Nos corredores da estação:
- Getúlio meu neto querido, quando você chegou?
- A cerca de dois dias, porque a senhora ainda está aqui, já morreu há anos.
- Então Getúlio, a estação é o último estágio até o paraíso, digamos que é o último degrau do purgatório, estou muito próxima da salvação, mas e você? Como você morreu?
- Do jeito que a senhora falou que seria.
- Não me diga que morreu com aquela corda?
- Então eu não direi.
- Brincadeira, em menino, mas você já foi julgado?
- Ainda não, parece que a audiência é amanhã.
- Não se preocupe, vou estar lá para te dar força.
- Obrigado vovó, acho que vou precisar de toda a força possível.
No dia seguinte:
- Todos em pé para receber o excelentíssimo senhor Tiago, representando o verbo encarnado.
Todos se levantam e Tiago diz:
- Podem se sentar, o que temos aqui, Mallalel?
- Meritíssimo, o caso é o seguinte, a morte de Getúlio, suicídio ou acidente.
- Sei, eu já estudei o caso analisei as provas, agora só preciso ouvir os advogados.
A advogada de defesa Maria Mãe de Deus se pronuncia:
- Meritíssimo e todos os presentes, quero reiterar que o meu cliente não premeditou a própria morte, já que apesar de estar sempre brincando com ela, nunca quis tirar o própria vida e a maior das provas, são os planos que fez, segundos antes do ocorrido, passo a cópia aos senhores, aí está um planejamento do que faria até o final do ano, então senhores creio que se trata de um caso simples e que devemos nos preocupar com algo mais importante do que isto.
O representante das trevas, Baal se pronuncia:
- Eu nunca vi tamanha negligência com a própria vida, coisa que lhe foi dada por dádiva de Deus, os senhores membros do Júri, não podem deixar este caso ficar impune, um homem que nunca valorizou a própria vida desde criança quando era avisado por sua avó, aqui presente entre nós, que isto ainda o mataria; e alheio a tudo isto continuou com a brincadeira, se me permitem dizer, maldita, até que culminou na sua morte por asfixia, então senhores acho que está muito claro como devem decidir.
Tiago se pronuncia:
- Agora já poderemos tomar a decisão, os anjos e os representantes das trevas se reunirão na sala secreta e dentro de meia hora teremos a decisão.
Meia hora mais tarde:
- Senhores membros do júri chegaram a um veredicto?

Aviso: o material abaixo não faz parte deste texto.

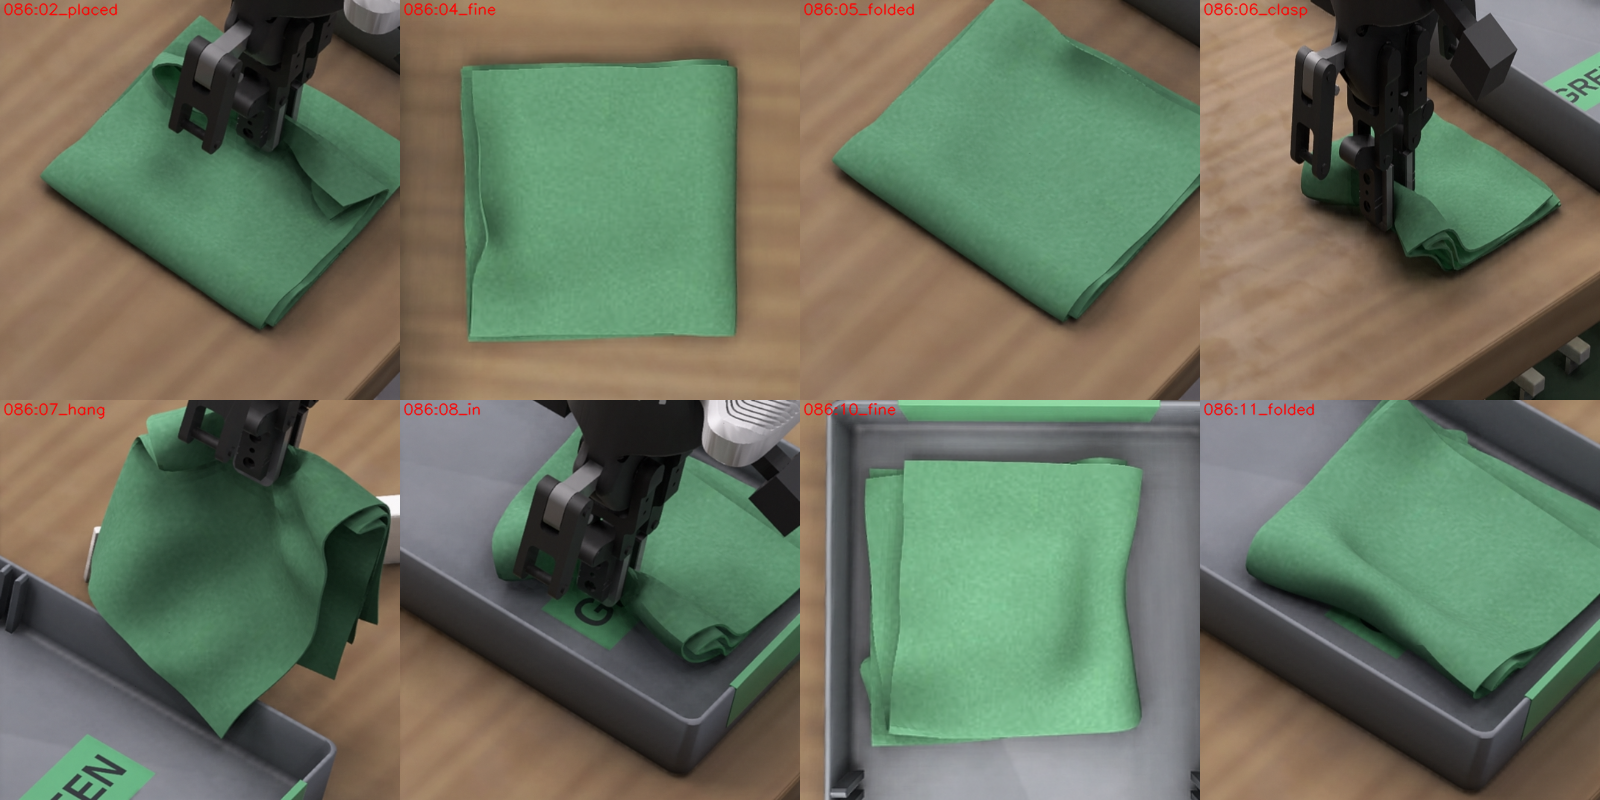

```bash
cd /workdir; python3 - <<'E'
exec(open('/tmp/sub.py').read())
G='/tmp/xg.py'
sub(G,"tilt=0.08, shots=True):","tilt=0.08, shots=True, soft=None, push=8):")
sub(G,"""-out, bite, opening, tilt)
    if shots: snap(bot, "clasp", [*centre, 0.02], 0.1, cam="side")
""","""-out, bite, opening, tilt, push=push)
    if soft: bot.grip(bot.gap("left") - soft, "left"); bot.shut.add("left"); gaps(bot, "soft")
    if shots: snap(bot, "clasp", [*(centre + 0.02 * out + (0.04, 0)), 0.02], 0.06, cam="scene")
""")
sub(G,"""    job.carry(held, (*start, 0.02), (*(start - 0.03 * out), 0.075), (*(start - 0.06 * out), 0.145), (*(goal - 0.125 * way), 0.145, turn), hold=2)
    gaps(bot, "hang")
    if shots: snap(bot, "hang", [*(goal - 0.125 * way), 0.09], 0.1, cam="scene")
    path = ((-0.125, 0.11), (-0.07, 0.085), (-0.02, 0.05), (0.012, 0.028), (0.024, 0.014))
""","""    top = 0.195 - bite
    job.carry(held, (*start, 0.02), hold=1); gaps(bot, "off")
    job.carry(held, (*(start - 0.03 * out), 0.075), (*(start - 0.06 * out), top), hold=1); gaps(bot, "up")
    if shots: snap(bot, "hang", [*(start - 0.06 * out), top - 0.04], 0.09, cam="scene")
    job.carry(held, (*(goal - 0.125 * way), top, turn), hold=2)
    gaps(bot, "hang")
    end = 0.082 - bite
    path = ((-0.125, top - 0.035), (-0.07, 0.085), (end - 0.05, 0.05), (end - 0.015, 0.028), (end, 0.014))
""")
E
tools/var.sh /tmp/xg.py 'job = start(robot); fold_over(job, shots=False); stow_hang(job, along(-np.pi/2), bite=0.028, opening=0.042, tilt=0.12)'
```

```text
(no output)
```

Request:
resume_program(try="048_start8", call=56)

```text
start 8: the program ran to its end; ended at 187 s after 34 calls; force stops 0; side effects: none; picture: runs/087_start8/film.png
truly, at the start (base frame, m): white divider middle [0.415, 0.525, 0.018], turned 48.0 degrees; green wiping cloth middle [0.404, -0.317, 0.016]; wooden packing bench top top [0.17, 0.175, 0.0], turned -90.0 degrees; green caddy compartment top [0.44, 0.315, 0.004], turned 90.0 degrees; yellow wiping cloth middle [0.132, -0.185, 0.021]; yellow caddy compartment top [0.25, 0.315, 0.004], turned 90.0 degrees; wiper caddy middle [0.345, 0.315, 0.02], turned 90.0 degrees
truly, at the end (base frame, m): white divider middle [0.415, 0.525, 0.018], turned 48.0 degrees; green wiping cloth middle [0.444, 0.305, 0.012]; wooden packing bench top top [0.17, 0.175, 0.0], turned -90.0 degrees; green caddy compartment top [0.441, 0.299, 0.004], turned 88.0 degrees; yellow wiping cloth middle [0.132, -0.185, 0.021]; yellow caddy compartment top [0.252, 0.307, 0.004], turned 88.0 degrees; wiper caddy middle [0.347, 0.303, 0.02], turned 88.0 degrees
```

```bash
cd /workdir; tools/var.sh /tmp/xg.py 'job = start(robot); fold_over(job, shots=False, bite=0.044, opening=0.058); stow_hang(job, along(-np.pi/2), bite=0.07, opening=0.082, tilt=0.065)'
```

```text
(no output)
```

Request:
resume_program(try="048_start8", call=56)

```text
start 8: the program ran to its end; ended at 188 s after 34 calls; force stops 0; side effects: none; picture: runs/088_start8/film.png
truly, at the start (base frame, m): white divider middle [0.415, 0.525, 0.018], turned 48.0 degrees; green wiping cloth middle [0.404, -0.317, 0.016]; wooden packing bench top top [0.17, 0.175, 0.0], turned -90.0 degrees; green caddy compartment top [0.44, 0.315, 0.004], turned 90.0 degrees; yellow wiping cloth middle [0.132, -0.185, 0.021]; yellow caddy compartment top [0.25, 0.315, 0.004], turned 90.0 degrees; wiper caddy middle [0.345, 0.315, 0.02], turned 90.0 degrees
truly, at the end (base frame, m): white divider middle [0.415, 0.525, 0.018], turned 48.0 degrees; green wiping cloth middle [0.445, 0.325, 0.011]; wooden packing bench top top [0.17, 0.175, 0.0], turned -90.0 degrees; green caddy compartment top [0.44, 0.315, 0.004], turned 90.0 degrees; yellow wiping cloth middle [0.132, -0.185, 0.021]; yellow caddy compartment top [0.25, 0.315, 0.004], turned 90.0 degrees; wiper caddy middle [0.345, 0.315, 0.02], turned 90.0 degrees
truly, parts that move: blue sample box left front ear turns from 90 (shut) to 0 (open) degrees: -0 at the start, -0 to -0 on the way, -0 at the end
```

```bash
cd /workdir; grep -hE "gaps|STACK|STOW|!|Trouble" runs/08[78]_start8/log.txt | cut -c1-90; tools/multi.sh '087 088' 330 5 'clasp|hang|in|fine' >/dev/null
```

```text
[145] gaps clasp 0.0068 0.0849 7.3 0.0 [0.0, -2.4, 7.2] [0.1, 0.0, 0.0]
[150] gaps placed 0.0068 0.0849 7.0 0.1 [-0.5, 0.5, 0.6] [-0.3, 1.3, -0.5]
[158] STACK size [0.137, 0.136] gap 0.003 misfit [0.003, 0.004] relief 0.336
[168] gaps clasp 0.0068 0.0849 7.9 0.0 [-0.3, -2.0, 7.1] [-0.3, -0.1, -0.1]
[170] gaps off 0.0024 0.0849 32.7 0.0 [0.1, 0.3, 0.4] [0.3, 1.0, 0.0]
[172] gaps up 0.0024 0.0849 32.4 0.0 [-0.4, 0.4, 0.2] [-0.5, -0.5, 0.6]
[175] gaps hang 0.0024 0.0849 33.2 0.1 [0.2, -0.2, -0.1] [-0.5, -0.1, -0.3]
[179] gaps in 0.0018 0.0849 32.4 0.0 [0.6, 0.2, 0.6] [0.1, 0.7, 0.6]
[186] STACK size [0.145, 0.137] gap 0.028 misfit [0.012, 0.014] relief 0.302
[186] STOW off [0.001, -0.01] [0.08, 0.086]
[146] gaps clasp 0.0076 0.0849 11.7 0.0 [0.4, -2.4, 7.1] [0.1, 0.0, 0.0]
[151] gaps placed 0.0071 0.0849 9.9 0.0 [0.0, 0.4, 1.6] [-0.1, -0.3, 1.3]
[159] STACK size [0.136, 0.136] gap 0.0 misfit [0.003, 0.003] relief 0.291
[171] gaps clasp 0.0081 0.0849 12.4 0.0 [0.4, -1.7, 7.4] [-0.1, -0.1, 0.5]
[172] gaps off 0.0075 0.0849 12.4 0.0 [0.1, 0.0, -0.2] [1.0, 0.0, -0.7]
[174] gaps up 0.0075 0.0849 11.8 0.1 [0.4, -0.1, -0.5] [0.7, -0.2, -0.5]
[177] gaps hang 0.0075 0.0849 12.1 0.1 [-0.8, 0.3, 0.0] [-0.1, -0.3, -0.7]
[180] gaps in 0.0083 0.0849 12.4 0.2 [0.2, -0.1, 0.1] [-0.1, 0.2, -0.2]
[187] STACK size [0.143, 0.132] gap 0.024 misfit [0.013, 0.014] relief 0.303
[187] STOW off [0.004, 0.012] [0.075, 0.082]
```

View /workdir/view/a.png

O representante do júri diz:
- Ficamos num impasse:
- Sendo assim, a decisão ficará a meu cargo. Senhor Getúlio levante-se por favor - cumprida a ordem - como deve saber a situação é muito difícil, tanto que estamos todos divididos aqui na estação, então vou levar em conta o que realizou na sua breve vida. Hum vejamos, plantou árvores, foi um político corrupto, mas se arrependeu e devolveu o dinheiro que havia roubado e quatro vezes mais aos lesados, interessante, foi um péssimo marido, um péssimo pai, mas sempre ajudou a comunidade nas obras da sua igreja, era temente a Deus, mas era viciado em sexo. Ah, mas aqui está, na noite de sua morte, estava indo para casa com um guarda chuva, estava chovendo forte e viu uma velhinha se molhando, deu o seu guarda chuva a senhora e foi se molhando para casa, ótimo. Você está absolvido do crime de suicídio, mas terá de cumprir 20 anos no primeiro degrau do purgatório, lá perto do fogo, mas com a certeza de ser salvo. Caso encerrado.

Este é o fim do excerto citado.